The need for PCC to ensure GOAD
The evidence
The Secretary of State filed no evidence of his own on this point. Miss Lieven however took us to two documents, neither of them, as already indicated, mentioned in her skeleton argument. The first was the witness statement of Mr Wilson-Smith, already introduced in §14 above. The origin of this statement was that Hassockfield STC (or, more accurately, Serco) sought to intervene in these proceedings when they were before the Divisional Court, and Mr Wilson-Smith’s statement was made in support of that intervention. It is not necessary to try to explain the order that was made, since in the event Serco did not take any active part in the proceedings before the Divisional Court. Nor did the Secretary of State before the Divisional Court rely on what Mr Wilson-Smith had said. Before us, however, the Secretary of State did rely on this statement, which continued to assert a view of the legal position that the YJB had said, in its letter of 27 May 2007, to be incorrect. Mr Wilson-Smith then said, at his §11:
I identified myself with the submissions made on behalf of Serco Home Affairs to the effect that the evidence heard at the inquest into the death of Adam Rickwood by Care Officers, Trainers and Managers served only to underline the fact that, stripped of the power to tell young people to go to their rooms/move to another part of the Centre and of the corresponding power to use force as a last resort, STC’s would potentially descend into anarchy. Moreover the staff would lose control and the underlying aims of the Act would not be able to be achieved. I genuinely believed that Centres would have to close. That remains my firm view today.
That is indeed a strong statement, that demands a number of comments.
First, it is not merely a technical objection that Mr Wilson-Smith’s evidence was not relied on by the Secretary of State before the Divisional Court, but was present in the papers only as a statement made by a different party for a purpose that was no longer active. Had this been the Secretary of State’s evidence before the Divisional Court, I have no doubt that the applicant would have wanted to cross-examine the deponent, or at the least to make substantial submissions to the court about what he said. That examination would have stressed that the statement was in terms of pure assertion, apart from a reference to evidence that by no means necessarily carries the point that Mr Wilson-Smith extracts from it. And there is other material pointing in a different direction that could legitimately have been put to Mr Wilson-Smith.
Second, the SCRP (see § 12 above) gave very careful consideration to the evidence at the inquest to which Mr Wilson-Smith refers, and reached significantly different conclusions on the basis of it.
Third, despite the absence of a formal consultation process a significant range of persons expressed concern at the proposed introduction of the Amendment Rules.
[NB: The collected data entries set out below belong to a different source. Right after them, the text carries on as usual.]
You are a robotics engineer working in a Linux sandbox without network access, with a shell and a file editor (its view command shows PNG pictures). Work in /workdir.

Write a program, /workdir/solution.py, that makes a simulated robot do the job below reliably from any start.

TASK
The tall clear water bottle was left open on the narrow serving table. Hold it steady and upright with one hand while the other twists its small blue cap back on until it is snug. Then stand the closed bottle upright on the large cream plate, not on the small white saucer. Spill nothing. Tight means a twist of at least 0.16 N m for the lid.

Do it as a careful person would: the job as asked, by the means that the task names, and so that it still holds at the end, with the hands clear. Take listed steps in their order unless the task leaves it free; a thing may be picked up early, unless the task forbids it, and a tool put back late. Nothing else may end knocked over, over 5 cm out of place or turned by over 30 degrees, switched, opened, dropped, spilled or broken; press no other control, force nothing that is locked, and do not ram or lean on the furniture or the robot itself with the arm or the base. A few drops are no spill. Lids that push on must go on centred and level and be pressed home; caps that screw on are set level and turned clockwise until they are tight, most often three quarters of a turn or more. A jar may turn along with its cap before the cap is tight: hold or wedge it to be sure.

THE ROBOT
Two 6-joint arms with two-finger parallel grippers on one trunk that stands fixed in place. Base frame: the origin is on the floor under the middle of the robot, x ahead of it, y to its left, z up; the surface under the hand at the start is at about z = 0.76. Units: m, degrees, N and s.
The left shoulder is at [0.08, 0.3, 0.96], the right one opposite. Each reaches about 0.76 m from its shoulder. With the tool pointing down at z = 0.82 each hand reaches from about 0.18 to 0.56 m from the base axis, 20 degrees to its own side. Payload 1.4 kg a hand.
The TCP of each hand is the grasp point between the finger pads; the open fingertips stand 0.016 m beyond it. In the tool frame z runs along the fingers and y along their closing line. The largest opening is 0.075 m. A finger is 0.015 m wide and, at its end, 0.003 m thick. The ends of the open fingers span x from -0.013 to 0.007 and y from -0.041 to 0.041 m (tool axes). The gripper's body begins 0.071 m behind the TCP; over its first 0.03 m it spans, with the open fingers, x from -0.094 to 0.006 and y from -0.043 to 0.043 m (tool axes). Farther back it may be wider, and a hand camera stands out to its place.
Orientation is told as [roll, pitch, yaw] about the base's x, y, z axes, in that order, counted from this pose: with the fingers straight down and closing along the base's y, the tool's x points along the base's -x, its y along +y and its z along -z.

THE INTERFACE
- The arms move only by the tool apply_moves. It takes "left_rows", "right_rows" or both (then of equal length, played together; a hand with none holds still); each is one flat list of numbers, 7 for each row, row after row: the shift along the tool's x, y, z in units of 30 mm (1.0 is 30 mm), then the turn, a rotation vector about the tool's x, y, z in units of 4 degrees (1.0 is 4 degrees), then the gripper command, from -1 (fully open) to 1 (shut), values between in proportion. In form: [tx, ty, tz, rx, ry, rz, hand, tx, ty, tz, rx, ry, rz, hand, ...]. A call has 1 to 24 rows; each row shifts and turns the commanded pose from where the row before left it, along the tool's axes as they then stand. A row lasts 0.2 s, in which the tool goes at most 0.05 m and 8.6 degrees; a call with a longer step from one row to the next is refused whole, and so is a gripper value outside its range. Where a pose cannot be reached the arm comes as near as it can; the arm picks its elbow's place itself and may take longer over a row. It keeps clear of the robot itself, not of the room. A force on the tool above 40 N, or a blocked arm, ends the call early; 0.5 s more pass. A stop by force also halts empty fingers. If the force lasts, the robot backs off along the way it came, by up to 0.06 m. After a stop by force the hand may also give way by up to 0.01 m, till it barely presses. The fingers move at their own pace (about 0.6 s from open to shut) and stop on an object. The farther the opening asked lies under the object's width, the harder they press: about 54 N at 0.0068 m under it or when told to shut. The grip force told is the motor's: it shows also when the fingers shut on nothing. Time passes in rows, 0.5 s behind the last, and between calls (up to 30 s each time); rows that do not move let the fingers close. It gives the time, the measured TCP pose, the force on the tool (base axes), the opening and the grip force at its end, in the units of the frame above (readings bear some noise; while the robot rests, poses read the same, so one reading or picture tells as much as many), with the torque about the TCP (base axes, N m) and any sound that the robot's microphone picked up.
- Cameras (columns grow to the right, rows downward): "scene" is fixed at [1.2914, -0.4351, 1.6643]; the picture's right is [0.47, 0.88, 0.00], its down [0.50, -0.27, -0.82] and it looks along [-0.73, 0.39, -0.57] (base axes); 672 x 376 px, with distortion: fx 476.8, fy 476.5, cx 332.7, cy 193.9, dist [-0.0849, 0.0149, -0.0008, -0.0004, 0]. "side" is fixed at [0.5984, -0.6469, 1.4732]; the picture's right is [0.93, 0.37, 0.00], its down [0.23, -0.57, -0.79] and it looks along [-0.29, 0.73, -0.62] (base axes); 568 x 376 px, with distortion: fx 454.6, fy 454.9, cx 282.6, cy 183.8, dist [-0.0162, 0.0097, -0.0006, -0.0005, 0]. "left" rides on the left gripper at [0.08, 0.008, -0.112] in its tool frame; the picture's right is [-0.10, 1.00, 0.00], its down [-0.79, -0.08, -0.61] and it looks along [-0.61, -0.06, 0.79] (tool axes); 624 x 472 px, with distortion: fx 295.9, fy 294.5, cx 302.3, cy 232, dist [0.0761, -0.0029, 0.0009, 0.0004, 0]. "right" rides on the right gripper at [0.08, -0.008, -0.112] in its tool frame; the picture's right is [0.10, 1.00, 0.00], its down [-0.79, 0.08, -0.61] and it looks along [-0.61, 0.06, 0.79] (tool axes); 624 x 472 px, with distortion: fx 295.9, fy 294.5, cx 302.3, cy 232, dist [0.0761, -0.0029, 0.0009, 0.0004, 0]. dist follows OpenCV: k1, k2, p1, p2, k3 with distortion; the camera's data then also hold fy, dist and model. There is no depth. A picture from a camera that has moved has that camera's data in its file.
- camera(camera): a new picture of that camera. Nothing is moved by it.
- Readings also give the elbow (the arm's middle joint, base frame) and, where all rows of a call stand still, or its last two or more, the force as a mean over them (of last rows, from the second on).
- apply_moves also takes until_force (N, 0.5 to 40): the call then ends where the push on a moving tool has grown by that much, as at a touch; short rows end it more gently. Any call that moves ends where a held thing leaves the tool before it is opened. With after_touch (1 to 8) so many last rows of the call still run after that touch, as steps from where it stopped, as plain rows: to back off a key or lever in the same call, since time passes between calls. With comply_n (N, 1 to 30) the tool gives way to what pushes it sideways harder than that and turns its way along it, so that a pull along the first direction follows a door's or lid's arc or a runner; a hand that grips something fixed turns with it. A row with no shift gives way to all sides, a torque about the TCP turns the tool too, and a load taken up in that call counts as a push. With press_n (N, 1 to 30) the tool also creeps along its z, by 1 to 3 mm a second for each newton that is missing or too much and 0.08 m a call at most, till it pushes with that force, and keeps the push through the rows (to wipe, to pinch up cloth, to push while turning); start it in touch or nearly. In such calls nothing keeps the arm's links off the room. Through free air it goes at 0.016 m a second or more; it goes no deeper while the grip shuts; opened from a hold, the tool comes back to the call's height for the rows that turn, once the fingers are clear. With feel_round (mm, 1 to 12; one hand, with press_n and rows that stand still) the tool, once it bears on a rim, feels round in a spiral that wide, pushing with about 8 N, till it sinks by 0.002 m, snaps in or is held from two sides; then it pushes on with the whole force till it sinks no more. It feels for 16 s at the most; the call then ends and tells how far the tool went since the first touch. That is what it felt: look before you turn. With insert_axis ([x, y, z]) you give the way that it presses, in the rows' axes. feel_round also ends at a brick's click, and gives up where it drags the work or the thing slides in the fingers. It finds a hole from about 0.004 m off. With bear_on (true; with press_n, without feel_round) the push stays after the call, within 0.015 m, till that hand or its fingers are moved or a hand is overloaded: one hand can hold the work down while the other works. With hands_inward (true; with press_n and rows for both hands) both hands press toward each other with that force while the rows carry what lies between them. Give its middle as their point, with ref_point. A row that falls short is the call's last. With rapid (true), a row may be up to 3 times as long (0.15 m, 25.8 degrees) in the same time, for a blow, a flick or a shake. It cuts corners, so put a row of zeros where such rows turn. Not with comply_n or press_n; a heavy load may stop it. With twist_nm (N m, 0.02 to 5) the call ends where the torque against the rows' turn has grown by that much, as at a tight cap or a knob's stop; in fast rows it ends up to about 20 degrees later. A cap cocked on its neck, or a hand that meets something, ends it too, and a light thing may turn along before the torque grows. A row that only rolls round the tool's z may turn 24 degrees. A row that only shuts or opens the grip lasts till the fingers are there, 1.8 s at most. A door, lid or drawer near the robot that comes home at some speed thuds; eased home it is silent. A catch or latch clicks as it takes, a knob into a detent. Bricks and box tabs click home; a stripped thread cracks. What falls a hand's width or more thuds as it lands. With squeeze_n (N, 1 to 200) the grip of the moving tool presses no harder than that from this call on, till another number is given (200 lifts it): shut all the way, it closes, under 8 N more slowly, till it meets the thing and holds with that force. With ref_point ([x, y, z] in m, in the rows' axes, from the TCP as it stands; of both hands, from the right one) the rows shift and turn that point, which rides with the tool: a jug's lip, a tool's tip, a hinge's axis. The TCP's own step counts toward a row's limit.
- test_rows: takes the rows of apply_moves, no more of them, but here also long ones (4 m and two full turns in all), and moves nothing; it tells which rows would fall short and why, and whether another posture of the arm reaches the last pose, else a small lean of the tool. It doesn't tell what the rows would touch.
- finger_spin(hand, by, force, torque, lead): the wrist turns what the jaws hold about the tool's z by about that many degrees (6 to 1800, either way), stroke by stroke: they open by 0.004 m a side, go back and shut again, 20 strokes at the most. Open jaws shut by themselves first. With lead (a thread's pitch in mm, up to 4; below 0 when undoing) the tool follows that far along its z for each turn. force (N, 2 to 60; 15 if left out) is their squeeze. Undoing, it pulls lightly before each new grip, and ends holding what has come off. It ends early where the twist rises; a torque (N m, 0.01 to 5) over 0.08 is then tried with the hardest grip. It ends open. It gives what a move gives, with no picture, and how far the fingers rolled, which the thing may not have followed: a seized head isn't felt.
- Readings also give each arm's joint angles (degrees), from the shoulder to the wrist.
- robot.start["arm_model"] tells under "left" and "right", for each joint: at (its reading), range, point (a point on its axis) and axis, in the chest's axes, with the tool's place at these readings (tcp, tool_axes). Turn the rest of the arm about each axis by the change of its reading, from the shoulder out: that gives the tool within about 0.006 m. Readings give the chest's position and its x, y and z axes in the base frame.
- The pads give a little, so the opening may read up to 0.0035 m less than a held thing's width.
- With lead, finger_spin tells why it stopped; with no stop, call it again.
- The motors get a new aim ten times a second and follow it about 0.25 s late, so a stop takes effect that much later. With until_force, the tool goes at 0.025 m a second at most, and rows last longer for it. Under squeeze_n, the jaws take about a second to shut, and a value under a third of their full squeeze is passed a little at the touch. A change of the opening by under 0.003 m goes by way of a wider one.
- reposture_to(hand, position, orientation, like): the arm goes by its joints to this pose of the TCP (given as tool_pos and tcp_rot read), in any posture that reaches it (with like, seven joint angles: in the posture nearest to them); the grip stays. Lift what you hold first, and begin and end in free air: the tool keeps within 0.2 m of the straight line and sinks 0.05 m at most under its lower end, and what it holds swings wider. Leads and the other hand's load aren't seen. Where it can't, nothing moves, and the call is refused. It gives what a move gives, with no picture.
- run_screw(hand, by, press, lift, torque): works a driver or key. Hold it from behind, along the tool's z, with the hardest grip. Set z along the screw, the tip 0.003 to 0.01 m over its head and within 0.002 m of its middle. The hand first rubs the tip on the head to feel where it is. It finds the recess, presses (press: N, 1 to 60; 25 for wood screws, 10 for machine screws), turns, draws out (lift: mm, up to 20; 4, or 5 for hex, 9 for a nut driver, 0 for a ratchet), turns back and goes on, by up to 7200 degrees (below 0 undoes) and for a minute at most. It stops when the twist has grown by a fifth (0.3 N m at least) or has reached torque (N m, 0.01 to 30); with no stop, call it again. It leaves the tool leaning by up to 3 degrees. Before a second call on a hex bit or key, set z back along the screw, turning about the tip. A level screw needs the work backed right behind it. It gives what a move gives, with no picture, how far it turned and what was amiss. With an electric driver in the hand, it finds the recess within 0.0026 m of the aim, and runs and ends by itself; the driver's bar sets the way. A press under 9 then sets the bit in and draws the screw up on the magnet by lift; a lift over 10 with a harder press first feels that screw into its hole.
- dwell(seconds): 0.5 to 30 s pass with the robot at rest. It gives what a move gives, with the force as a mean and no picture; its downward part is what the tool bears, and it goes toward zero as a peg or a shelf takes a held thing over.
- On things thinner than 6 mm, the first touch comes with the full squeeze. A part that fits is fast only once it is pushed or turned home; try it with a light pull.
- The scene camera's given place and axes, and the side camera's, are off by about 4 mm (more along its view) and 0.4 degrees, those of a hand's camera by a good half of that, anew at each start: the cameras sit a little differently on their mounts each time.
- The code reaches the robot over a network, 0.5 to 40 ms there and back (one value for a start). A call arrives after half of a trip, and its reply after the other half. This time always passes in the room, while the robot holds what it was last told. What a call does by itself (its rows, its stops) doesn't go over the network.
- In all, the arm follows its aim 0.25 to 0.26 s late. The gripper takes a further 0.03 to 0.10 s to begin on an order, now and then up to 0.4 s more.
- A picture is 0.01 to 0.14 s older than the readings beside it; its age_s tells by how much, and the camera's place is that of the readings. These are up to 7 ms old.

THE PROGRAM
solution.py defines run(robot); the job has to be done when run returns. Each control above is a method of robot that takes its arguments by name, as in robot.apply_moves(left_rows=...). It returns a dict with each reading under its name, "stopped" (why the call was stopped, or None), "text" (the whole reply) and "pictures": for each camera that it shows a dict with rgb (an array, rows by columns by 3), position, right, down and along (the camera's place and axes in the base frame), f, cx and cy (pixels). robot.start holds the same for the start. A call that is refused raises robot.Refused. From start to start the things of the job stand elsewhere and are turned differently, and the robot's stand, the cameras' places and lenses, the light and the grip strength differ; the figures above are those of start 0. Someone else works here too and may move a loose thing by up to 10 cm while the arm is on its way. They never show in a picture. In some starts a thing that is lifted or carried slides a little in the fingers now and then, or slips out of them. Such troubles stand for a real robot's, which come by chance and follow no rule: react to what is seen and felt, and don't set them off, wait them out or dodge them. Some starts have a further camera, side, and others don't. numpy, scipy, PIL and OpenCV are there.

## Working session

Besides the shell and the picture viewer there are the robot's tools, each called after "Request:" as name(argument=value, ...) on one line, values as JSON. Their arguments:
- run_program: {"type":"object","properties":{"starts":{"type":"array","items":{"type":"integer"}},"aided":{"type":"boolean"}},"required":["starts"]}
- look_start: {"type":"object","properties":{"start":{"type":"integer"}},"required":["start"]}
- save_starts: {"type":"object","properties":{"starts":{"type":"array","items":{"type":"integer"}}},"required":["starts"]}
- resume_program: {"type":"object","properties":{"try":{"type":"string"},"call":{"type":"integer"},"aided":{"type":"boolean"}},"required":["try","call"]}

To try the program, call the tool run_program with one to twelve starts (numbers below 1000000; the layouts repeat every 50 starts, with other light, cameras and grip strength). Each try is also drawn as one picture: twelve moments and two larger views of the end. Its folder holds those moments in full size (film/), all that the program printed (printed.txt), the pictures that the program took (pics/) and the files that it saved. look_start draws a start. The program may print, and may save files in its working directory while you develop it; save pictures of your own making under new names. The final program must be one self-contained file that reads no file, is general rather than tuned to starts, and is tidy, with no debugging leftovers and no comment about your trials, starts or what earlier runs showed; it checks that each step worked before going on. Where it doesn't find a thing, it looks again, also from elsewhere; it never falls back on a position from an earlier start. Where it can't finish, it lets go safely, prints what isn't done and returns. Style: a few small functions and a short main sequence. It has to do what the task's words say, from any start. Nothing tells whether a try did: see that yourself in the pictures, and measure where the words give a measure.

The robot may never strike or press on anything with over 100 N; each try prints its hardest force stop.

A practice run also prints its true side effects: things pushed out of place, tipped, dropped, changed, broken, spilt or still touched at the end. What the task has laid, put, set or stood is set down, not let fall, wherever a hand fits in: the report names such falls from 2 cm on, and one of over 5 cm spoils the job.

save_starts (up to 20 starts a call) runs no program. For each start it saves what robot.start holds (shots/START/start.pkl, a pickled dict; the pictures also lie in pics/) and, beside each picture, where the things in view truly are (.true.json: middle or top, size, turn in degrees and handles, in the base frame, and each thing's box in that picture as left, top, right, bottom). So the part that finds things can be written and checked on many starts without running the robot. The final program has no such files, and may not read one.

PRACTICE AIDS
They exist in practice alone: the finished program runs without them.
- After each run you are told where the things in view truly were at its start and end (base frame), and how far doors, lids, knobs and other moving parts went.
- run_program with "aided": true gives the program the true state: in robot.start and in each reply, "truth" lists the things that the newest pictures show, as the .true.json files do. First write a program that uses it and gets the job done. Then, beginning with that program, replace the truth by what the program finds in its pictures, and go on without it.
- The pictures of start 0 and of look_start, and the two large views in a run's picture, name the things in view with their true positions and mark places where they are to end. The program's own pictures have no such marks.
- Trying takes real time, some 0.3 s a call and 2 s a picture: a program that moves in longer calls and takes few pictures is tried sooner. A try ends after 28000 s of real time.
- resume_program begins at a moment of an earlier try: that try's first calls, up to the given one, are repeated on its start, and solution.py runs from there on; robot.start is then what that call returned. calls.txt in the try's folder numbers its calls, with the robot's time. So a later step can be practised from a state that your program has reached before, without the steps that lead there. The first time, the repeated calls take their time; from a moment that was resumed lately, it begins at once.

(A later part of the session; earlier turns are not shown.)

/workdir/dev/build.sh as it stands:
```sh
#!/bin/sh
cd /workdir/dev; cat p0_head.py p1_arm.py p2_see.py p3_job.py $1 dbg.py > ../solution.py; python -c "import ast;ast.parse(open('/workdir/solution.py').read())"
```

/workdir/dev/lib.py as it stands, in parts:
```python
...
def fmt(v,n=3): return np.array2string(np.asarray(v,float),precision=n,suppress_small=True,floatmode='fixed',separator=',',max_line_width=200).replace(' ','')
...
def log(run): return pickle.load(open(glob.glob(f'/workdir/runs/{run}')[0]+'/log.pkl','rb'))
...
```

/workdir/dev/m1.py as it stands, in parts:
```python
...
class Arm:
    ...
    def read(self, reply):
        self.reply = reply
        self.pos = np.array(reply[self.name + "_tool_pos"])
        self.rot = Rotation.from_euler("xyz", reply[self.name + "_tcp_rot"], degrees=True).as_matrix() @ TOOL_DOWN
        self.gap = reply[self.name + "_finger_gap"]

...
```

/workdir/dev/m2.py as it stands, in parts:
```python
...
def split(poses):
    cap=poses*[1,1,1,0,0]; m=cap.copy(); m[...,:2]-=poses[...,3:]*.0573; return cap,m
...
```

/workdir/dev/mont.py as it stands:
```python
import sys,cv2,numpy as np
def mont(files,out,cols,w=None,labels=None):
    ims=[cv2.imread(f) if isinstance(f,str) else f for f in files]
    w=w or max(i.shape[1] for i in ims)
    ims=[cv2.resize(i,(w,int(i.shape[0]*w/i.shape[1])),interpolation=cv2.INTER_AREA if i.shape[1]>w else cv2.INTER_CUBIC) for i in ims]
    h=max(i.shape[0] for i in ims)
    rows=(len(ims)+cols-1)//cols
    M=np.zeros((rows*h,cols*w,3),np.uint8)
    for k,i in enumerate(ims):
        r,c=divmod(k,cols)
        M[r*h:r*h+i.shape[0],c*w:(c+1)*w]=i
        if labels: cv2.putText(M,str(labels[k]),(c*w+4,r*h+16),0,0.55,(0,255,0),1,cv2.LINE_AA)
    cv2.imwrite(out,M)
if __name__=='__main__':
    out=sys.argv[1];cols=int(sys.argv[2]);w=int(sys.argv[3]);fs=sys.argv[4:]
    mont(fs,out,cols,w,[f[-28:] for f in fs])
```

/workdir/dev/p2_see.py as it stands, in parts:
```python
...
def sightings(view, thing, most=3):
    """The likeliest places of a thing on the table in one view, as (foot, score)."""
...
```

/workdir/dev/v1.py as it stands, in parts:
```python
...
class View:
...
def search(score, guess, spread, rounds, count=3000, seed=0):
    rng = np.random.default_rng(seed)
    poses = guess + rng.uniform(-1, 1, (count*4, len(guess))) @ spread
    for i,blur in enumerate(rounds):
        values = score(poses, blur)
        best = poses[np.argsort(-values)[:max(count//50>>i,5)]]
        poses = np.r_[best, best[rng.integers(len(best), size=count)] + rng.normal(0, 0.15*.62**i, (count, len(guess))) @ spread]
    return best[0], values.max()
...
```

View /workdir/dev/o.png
These included persons with experience of running penal institutions, as well as bodies such as the Children’s Commissioner and the NSPCC with concerns for the welfare of children. This evidence was not scrutinised in detail before us, and was not put forward in an attempt to undermine what was said by Mr Wilson-Smith. The point rather is that in the absence of evidence from the Secretary of State there are positive reasons for not doing what Miss Lieven invited us to do, and use our commonsense to assume that the forebodings now expressed by the Secretary of State must be soundly based.
Fourth, I regret to have to say that Mr O’Connor was justified in asking us in any event to look with scepticism at the statement of Mr Wilson-Smith. His STC, under his management, has been strongly criticised in the wake of the death of Adam Rickwood and the practices revealed at the inquest, and it is understood that further proceedings are pending in that regard. He had every incentive to stress the necessity of the practices that had been followed, and the aggressively justificatory tone of his statement does nothing to deflect those concerns. I am not surprised that the Secretary of State did not rely on the statement earlier in the proceedings. I regret that he sought to do so before us.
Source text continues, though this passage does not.